— Уж не бог знает, как это трудно, молодка-красотка, — отвечает баба. — Ступай в комнату, где ребёнок твой спит, разбуди его, он тогда плакать начнёт. Потом ущипнёшь его малость, он заорёт вовсю. Отец у тебя сердитый, не вытерпит, велит отнести его к бабке, ко мне, значит. Ты и бери ребёночка вместе с корытцем — и в мою хату. А уж дальше…
Послушалась женщина бабы, делает, что та ей велела, и является вечером к Ипату с младенцем на руках. Не успела войти — и ну хихикать, о свадьбе всякую всячину рассказывать, а мужа не узнаёт, хоть убей!

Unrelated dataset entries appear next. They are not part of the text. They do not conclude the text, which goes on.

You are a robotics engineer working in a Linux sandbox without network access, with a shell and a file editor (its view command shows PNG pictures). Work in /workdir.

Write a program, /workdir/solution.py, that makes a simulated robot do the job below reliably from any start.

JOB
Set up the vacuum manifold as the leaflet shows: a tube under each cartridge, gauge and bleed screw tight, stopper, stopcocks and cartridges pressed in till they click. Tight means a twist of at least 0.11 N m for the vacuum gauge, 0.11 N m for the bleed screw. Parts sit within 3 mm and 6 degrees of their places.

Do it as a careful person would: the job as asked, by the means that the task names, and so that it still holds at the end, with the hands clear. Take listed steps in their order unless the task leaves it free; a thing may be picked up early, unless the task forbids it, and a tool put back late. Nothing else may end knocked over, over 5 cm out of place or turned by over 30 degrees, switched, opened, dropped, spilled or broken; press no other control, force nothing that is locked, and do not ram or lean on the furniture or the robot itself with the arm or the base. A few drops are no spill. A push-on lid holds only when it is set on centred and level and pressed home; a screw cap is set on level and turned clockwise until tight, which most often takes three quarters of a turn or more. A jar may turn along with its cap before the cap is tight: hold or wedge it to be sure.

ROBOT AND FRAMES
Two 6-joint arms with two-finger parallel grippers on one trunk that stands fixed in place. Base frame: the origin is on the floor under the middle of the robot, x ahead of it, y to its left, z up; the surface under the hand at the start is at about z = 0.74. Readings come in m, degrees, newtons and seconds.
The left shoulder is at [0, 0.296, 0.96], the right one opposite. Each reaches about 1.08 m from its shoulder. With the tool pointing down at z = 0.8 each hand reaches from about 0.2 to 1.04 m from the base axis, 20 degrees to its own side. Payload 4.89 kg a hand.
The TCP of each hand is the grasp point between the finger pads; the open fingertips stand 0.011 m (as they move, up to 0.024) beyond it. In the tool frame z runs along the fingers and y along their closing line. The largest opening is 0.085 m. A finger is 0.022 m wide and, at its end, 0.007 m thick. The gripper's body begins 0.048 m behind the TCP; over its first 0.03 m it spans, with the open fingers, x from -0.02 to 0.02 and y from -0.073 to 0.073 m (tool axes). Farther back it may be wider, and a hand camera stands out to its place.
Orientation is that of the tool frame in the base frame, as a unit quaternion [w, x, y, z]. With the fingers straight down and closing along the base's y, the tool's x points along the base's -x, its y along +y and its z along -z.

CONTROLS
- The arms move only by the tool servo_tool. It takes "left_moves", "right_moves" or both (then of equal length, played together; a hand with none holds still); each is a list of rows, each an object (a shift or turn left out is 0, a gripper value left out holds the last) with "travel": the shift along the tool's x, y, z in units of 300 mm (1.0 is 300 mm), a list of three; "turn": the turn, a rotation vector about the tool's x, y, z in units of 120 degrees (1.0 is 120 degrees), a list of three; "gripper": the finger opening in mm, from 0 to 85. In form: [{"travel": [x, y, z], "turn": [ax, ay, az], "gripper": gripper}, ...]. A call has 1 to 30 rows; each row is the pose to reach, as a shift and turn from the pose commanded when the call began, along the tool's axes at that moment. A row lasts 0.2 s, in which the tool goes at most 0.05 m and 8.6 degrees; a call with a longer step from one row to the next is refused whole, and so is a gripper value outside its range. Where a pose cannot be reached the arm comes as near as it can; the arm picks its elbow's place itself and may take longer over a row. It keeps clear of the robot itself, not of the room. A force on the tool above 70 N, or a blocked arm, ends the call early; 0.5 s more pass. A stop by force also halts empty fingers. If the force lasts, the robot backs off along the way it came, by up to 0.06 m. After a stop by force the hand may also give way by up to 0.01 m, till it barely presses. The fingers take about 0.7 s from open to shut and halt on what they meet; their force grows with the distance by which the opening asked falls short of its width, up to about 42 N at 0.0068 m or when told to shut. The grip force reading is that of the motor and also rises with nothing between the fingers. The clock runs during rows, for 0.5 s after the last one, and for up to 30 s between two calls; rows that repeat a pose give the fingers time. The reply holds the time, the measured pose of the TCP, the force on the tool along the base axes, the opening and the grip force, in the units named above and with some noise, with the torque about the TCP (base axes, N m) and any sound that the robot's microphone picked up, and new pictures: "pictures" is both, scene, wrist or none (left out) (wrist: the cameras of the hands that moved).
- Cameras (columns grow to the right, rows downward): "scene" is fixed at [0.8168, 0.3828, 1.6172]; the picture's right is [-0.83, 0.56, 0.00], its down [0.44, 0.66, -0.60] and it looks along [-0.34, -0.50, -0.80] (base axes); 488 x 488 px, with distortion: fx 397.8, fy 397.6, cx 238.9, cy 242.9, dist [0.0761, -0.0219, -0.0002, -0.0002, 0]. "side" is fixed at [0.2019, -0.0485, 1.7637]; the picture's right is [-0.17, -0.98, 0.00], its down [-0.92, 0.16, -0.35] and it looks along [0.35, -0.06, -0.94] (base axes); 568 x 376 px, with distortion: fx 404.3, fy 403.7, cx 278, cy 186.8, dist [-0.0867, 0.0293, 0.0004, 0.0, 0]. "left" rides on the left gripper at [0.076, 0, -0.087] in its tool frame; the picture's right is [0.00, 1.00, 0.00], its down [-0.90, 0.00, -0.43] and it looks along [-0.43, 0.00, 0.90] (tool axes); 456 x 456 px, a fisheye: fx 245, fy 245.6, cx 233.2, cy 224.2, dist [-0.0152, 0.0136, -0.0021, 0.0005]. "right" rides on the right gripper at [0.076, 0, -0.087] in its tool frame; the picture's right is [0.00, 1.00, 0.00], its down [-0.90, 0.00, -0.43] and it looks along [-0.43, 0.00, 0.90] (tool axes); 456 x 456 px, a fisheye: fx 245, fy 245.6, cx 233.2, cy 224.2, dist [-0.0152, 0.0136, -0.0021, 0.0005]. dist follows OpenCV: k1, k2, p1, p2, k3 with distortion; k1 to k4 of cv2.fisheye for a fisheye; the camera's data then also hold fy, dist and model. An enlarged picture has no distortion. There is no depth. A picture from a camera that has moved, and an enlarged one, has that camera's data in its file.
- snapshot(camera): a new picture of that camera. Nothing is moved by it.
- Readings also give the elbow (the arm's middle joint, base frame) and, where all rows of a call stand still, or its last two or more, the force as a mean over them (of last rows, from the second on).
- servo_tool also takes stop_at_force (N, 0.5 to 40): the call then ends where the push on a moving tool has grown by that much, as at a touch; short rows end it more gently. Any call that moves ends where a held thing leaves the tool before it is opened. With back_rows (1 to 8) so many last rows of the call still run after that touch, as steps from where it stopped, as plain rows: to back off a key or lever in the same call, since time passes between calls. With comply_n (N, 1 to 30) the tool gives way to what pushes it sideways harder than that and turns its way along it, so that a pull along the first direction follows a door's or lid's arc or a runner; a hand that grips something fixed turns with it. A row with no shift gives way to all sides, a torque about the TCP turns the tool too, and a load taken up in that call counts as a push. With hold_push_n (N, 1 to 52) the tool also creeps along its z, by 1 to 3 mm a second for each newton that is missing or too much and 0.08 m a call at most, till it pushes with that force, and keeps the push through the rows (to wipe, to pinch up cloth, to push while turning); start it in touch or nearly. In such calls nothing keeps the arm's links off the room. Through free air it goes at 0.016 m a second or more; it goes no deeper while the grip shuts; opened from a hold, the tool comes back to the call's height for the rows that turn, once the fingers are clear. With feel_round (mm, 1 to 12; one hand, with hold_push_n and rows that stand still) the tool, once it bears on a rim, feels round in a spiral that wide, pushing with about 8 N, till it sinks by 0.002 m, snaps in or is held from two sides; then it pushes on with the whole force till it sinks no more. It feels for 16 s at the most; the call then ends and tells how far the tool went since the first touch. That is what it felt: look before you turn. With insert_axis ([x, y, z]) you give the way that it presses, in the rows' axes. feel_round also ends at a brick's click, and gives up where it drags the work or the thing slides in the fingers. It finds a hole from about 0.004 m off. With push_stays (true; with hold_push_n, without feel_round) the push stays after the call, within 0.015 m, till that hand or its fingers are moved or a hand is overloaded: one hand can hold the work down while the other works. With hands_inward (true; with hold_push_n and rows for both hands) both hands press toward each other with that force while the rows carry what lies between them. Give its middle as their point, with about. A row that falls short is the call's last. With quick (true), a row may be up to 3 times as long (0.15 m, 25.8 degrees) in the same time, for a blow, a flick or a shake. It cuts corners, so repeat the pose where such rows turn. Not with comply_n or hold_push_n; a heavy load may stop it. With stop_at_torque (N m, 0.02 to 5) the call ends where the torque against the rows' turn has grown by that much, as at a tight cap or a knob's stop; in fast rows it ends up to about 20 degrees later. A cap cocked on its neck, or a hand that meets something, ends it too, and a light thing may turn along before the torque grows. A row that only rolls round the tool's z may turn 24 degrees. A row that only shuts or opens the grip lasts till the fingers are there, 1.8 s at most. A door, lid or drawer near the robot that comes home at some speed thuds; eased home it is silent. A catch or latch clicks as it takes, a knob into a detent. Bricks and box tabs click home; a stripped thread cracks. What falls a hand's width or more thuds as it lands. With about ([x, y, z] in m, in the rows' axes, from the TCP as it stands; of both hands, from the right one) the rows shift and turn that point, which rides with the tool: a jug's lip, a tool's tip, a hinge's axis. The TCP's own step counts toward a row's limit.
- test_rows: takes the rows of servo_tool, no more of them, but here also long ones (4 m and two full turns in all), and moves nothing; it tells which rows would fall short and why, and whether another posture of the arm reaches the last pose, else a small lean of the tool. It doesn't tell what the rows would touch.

Напоил Ипат обеих до бесчувствия, вынул младенца из корытца, как его Кирикэ научил, и домой! Кирикэ, завидя его, к воротам выбежал.
— Ну, хозяин, — говорит Кирикэ, — обманул я тебя или нет?
— Нет, Кирикэ, нет. Теперь я сам вижу, что баба сотворить может. Больше ни часу не стану с ней жить. Выгоню её к чёрту, сорную траву!
— Ни-ни, хозяин, не делай такого! Жена у тебя, каких мало. Я-то знаю, кто тут виноват. Пускай сначала она домой вернётся, тогда мы у неё чёртово ребро вынем, и сам увидишь, что за женщина из неё будет.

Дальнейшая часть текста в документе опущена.